SUB: What have the most significant obstacles been so far to building the company?

Banks: BlogFrog is all about creating a mutually beneficial eco-system between interest-based influencers and the brands who want to reach that audience. One challenge the entire industry is facing is the need to keep relationships and content transparent. It’s really easy for relationships to become inauthentic, causing blog readers and influencers to lose the trust of their followers. We are incredibly dedicated to making sure programs and partnerships between brands and influencers stay transparent and relevant. The moment you drift from either of those is the moment you aren’t serving anyone—the brands, bloggers, or their readers. We worked together with brands and bloggers to create a truly valuable and authentic place for like-minded people to connect, ask each other questions, get advice and, yes, even get info. on products if they wanted. Branded communities are experiencing rapid growth when they provide genuine value to everyone involved.

The tides are shifting and brands are now quickly understanding that it’s not enough to just advertise to consumers—they have to be part of the conversation people are having online already—about money, food, health, their kids, relationships, the economy, etc. Real influence is happening in the conversations people are having way before they see an ad. BlogFrog offers that ecosystem where brands can engage with consumers by leveraging the online influencer—those people who form communities and lead conversations online.

SUB: You recently raised $3.2 million in Series A funding. What are your plans for the funds?

Banks: The Series A financing, led by Washington D.C.-based Grotech Ventures, with participation from existing investors including David Cohen, founder of TechStars, will be used to accelerate the expansion of our social activation platform to further serve brand marketers, broaden its feature set for advertising and marketing agencies, and expand the company’s network of publishers and online influencers.

This round of venture funding
will also be used to further expand the company’s offering to brands in market verticals such as food, fashion, entertainment, fitness and technology. I hope to double our headcount before the end of 2012 and open an additional office in New York City to serve their growing base of agency clients.

SUB: Do you plan to raise more outside funding in the near future?

Banks: It’s hard to say right now, but it’s highly unlikely that we will be raising money anytime soon. This recent round of funding was truly a growth round of financing to help accelerate our existing success in the market. Prior to the funding, the company was already at a multi-million dollar run rate so this cash infusion helps sweeten our growth trajectory even more.

SUB: What are your goals for BlogFrog over the next year or so?

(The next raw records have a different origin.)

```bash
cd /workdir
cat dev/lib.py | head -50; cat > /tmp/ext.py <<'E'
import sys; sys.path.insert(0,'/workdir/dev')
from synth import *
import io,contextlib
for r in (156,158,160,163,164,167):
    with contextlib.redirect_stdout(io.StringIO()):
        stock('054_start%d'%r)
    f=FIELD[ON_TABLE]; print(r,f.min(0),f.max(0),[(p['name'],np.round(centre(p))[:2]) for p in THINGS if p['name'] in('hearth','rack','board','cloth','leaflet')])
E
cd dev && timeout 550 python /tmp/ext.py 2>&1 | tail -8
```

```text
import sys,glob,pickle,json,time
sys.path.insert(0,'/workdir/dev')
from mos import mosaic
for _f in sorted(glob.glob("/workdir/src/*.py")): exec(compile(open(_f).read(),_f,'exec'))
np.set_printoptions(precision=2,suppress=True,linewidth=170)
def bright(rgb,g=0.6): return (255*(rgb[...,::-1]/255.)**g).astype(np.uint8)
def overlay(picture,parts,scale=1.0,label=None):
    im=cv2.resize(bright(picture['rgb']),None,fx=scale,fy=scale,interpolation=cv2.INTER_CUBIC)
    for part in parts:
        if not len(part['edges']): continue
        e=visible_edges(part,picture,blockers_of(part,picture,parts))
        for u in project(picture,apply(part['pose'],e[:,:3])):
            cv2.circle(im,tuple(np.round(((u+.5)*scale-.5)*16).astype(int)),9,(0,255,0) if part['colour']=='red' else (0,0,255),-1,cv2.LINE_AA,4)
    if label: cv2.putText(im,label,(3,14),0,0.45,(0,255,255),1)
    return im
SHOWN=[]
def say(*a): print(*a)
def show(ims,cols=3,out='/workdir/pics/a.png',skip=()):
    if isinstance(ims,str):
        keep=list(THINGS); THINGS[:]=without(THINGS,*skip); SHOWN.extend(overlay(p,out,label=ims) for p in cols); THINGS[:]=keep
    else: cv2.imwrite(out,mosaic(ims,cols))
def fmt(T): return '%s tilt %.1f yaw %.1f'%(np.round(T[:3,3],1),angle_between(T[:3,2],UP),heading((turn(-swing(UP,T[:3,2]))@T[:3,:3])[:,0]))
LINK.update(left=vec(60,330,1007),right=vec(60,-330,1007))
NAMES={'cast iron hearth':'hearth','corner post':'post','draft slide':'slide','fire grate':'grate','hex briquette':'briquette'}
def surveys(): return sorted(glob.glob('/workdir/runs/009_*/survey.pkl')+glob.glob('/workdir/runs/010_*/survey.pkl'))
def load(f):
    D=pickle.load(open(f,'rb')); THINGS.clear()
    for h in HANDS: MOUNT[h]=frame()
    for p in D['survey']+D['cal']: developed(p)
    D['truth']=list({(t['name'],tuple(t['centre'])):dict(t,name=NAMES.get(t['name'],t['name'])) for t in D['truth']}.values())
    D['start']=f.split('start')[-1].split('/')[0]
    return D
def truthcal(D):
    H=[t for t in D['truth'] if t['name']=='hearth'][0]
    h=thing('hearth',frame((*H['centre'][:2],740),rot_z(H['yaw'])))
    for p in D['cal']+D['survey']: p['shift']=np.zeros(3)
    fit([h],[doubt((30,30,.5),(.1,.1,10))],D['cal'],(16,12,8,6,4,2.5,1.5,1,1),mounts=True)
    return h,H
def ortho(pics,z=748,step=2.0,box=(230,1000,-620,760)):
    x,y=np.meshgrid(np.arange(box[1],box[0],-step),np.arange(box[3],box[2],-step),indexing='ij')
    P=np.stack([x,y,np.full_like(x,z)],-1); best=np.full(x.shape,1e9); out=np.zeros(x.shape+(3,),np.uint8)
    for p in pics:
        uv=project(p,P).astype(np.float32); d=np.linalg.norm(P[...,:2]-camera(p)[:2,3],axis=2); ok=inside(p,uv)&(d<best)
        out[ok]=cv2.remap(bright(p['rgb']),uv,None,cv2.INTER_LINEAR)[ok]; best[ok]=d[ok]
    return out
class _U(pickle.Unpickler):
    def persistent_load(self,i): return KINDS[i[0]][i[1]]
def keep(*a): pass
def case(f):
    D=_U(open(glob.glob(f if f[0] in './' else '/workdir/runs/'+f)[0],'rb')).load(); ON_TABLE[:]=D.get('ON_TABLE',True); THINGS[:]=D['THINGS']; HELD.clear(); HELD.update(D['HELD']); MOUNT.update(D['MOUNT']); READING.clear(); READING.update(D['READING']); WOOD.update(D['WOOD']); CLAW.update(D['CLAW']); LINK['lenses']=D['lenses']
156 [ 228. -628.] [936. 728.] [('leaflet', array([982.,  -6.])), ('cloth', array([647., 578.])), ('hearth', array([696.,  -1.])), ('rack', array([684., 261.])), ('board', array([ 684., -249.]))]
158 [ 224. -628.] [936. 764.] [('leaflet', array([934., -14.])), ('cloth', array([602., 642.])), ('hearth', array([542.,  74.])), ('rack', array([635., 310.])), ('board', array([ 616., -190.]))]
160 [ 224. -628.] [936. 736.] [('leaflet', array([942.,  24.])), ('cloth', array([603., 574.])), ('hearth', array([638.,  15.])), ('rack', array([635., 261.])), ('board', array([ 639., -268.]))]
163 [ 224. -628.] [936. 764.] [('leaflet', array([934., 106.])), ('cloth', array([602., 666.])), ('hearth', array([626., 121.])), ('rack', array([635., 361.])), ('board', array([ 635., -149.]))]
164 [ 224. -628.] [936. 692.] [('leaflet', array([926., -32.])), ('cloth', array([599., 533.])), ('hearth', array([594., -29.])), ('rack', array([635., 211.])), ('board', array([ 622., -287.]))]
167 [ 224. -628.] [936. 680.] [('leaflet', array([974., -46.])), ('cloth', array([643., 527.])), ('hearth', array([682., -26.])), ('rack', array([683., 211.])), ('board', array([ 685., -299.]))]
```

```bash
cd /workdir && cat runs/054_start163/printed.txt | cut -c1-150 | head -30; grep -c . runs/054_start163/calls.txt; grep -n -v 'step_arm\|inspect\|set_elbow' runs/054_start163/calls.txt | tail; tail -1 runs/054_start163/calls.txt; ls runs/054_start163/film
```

Banks: We are investing in our automated influencer database that gathers and segments influencer data such as readership, Facebook fans, Twitter followers, Pinterest followers, and YouTube audience. We are also investing heavily in our measurement and tracking abilities to show the true value of a social activation program. Our rapid growth has come from serving mainly women and moms, which represent only a small portion of the entire influencer market. 2012 and 2013 will see expansion into other highly desirable consumer verticals including food, fashion, fitness, entertainment, and technology.